METHODS: The enzyme inhibition was characterized using recobimant WT and MDR HIV PRs and flourogenic substrate. Antiviral activity was evaluated in cell-based assays in PBMC & MT4 cells. The PhenoSense HIV assay (Monogram Biosciences) was used to evaluate the antiviral activity of SPI-256 against a panel of highly PI-resistant MDR HIV strains.
 
RESULTS
SPI-256 is highly active against purified WT & MDR-HIV proteases
with Ki in the piocmolar range; it is superior in activity to all approved HIV PIs, including lopinavir & atazanavir. In cell-based assays, SPI-256 demonstrated potent antiviral activity against sub-type B & non-B HIV primary isolates, and against viruses with different co-receptor tropism, with IC50 values retained low nanomolar potency (<30 nM) against a select panel of 7 highly PI resistant MDR strains derived from clinical isolates in MT4 cells.
 
In the PhenoSense assay, SPI-256 exhibited an average IC50 value of 0.3 nM (range: 0.2-0.4 nM) against viruses lacking known PI resistance mutations, and was 4-50 fold more potent than FDA-apprioved PIs (IC50 1.2-16.3 nM).
 
Among isolates with >50-fold resistance to reference PIs (range: >252 to >2,925 nM) and/or 6 primary PI mutations (n=12), the average SPI-256 IC50 was 12.9 nM (range: 1.8-34 nM).
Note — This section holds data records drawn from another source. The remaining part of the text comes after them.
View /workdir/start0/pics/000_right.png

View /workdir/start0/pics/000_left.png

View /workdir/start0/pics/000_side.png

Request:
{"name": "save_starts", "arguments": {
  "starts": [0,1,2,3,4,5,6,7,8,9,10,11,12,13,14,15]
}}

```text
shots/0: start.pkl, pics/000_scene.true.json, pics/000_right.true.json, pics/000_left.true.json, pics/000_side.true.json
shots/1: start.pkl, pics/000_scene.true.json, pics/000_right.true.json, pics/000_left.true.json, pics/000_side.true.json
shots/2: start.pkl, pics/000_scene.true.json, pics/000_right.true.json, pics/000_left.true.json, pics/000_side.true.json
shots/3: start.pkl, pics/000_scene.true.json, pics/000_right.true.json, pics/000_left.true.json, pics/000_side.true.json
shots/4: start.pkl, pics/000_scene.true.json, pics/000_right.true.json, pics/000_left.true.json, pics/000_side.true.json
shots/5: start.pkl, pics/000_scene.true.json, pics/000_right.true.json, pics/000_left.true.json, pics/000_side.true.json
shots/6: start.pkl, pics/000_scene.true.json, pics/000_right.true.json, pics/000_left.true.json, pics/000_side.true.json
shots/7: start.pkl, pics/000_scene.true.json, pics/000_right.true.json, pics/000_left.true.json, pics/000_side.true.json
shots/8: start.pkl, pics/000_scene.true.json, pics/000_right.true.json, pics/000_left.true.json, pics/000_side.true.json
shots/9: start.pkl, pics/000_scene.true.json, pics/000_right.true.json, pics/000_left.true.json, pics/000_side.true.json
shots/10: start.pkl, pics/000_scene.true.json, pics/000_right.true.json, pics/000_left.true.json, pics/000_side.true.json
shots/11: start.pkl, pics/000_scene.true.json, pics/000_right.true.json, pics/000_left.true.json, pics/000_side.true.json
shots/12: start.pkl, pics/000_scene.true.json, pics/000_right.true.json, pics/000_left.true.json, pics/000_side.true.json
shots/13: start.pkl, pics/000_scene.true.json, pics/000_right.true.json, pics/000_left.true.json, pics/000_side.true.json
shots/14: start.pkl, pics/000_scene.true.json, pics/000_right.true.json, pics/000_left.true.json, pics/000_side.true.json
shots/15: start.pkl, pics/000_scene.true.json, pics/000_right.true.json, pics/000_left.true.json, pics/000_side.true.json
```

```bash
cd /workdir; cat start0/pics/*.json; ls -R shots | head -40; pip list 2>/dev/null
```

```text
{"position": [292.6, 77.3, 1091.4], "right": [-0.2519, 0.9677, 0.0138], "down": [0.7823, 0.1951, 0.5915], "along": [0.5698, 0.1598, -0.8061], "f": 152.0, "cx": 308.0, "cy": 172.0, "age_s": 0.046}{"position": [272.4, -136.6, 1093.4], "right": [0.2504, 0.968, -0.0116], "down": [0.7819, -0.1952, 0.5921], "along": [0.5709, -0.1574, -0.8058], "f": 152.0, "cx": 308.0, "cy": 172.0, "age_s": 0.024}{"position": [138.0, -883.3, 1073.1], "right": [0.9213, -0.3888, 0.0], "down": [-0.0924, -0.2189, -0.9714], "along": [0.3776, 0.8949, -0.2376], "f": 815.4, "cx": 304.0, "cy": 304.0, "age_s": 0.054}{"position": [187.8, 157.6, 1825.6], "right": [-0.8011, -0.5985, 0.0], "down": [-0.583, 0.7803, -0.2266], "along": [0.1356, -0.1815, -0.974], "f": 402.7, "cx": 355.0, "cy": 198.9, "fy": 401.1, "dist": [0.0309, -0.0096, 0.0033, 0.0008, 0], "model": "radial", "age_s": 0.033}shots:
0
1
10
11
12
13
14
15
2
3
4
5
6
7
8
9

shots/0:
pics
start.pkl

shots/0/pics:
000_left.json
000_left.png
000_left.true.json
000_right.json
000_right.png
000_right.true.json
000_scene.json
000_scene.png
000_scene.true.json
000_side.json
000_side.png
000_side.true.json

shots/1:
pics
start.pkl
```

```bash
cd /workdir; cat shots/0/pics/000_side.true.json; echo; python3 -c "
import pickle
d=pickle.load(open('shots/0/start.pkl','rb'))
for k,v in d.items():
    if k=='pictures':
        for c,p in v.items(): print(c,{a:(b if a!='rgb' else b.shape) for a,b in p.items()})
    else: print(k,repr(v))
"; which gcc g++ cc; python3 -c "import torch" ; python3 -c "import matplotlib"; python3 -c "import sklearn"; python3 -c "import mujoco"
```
SPI-256 exhibited an IC50 of 85 nM in PBMC against a dual-tropic, primary MDR-HIV strain that was recently isolated from a patient with rapid progression to AIDS, which contained 12 mutations in PR accompanied by p7/p1 gag cleavage site mutations.
 
CONCLUSION: SPI-256 is more potent than currently approved PIs against WT HIV-1 in different in vitro assays. It maintains nanomolar potency against worst-case scenario MDR HIV isolates and is equipotent against viruses of different clades & co-receptor tropism. SPI-256 has the potential to be used as part of first line as well as salvage therapy in treatment regimens worldwide.